Les entreprises qui ont des courants d’affaires avec la Chine mais n’ont pas encore réfléchi à l’utilisation du renminbi (RMB) ne devraient pas trop tarder : l’utilisation de la monnaie chinoise dans les transactions franco-chinoises, à l’import comme à l’export, ne cesse de croître.
Deux annonces ont marqué en effet la visite à Paris, mi-septembre dernier, du vice-premier ministre chinois Ma Kai, dans le cadre de la deuxième édition du “dialogue économique et financier de haut niveau” entre la France et la Chine.
La première annonce concerne les investisseurs institutionnels : les deux premiers établissements financiers français – BNP Paribas et Carmignac – ont ainsi été autorisés à investir directement en Chine en RMB sur les marchés d’actions et d’obligations dans le cadre d’un quota supérieur aux 80 milliards de RMB (10 milliards d’euros environ) accordé en mars dernier par les autorités chinoises dans le cadre de la visite en France du président Xi Jinping.
La deuxième annonce concerne le renforcement de l’installation de Bank of China à Paris, qui a été désignée comme “banque de règlement” en RMB en France. La succursale parisienne de la banque chinoise va pouvoir compter sur quelque 2 milliards de RMB (250 millions d’euros environ) d’emprunt obligataire levé sur le marché Euronext cet été par sa maison mère. Ces développements confirment la bonne place occupée par la France dans la zone euro pour l’internationalisation de la monnaie chinoise : selon Gérard Mestrallet, président de Paris Europlace, la place de Paris serait devant les Luxembourg et Francfort comme centre de traitement financier du RMB. Mais cette expansion internationale touche également le commerce bilatéral.
Michel Sapin, ministre des Finances et des comptes publics, qui a co-présidé le 15 septembre avec Ka Mai les travaux du dialogue de haut niveau à Bercy, a indiqué que la part des paiements en RMB dans le total des transactions commerciales franco-chinoises est passée de 20 % en 2012 à 44 % aujourd’hui. Autrement dit, elle a doublé en moins de deux ans, dans des échanges qui atteignent aujourd’hui 55 milliards d’euros et progressent à un rythme de 10 % par an !
Les hommes d’affaires français sont d’ailleurs en avance sur leurs homologues européens : ils seraient devant les Britanniques, les Luxembourgeois et les Allemands pour la part de leurs transactions avec la Chine libellée en RMB, selon le ministre français. Une performance qui s’accompagne d’une augmentation des dépôts bancaires en RMB, pour lesquels la France est au deuxième rang européen, derrière le Luxembourg.

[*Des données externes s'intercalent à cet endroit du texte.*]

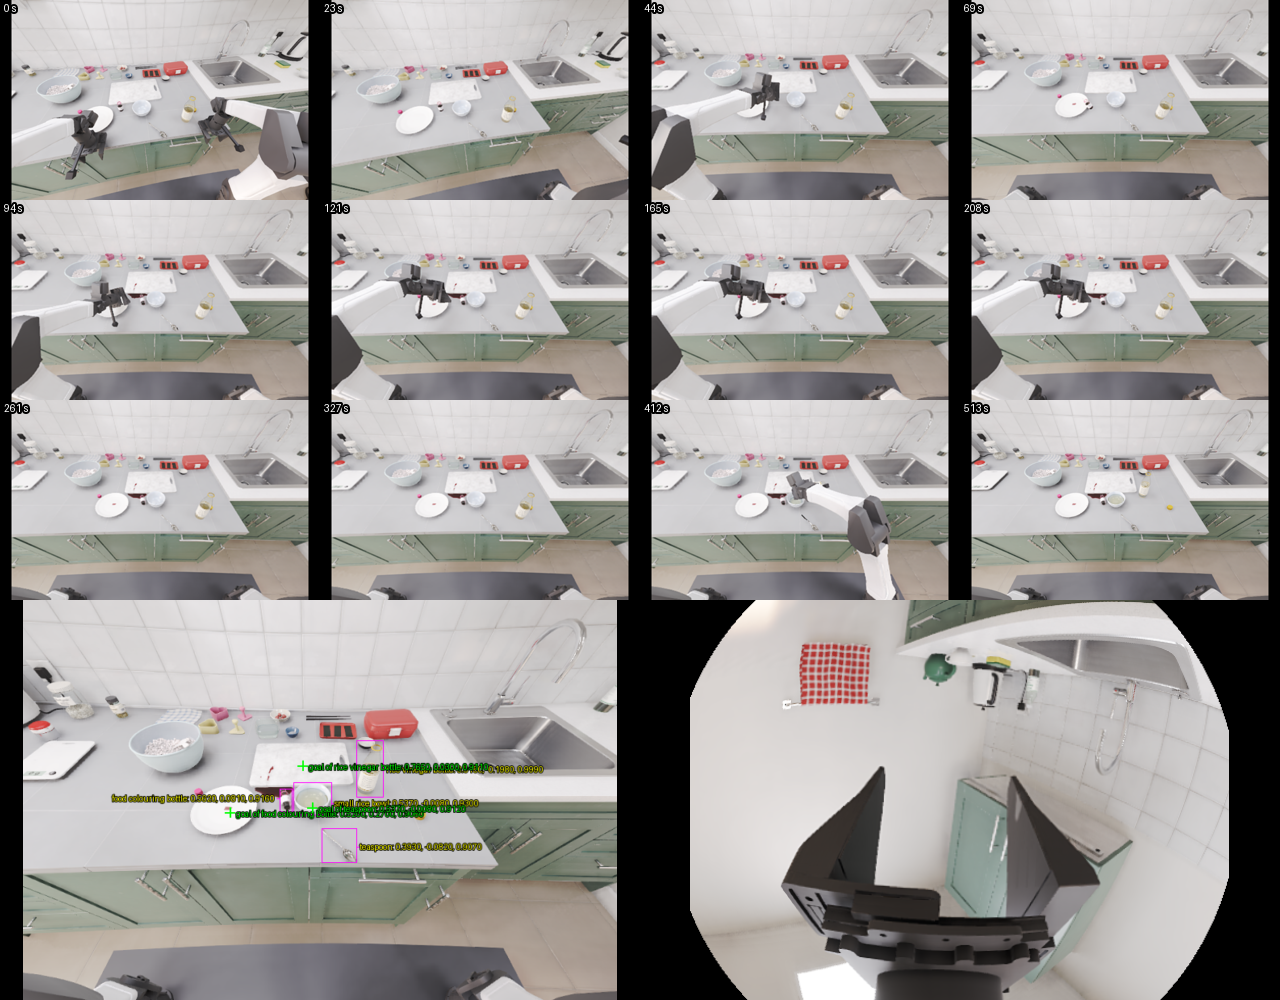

Les grandes banques françaises dont certaines, comme HSBC France et Société Générale, font activement la promotion de l’usage du RMB auprès des entreprises françaises, offrent depuis déjà deux ans des services de trade finance en RMB. Toutefois, si la grande distribution – en particulier les centrales d’achat – et certains importateurs utilisent désormais fréquemment la monnaie chinoise dans leurs transactions avec la Chine, source de marge supplémentaire, des progrès doivent être encore faits par les PME et ETI.
Christine Gilguy
Les entreprises européennes encore attentistes
Selon une enquête européenne réalisée par HSBC en avril-mai 2014 auprès de 1 304 entreprises de 11 pays (50 % de PME et 40 % d’ETI), dont 100 pour la France, seules 22 % utilisaient la monnaie chinoise. Avec 26 %, les entreprises françaises étaient toutefois les plus nombreuses à l’utiliser, devant les allemandes, par exemple. Mais la marge de progrès est importante. « Tous ceux qui y avaient intérêt sont passés au RMB, les autres sont plus en attente, avait estimé Régis Bardiac, directeur international de HSBC France, en commentant les résultats de cette enquête, le 9 juillet. Les autres sont encore en attente ». Toutefois, le responsable avait indiqué qu’il y avait « une attente forte de nos clients » pour s’initier à la monnaie chinoise, dont les fluctuations sont étroitement encadrées mais en voie d’assouplissement, relevant que « 30 % des non-utilisateurs ont dit vouloir s’y mettre » lors de l’enquête. L’internationalisation de la monnaie chinoise, voulue progressive par Pékin, suit en effet son cours depuis trois à quatre ans, au fur et à mesure des ouvertures réglementaires. Dernières en date importantes pour les entreprises ayant des liens d’affaires avec la Chine : l’autorisation donnée en juillet 2013 aux maisons mères étrangères de faire des prêts à leurs filiales chinoises en RMB, qui a contribué à augmenter les flux en RMB. Le déploiement de la zone de libre-échange de Shanghai en septembre 2013, où les transactions commerciales en RMB sont plus libres, a quant à elle confirmé la volonté de Pékin de poursuivre le déploiement de sa monnaie.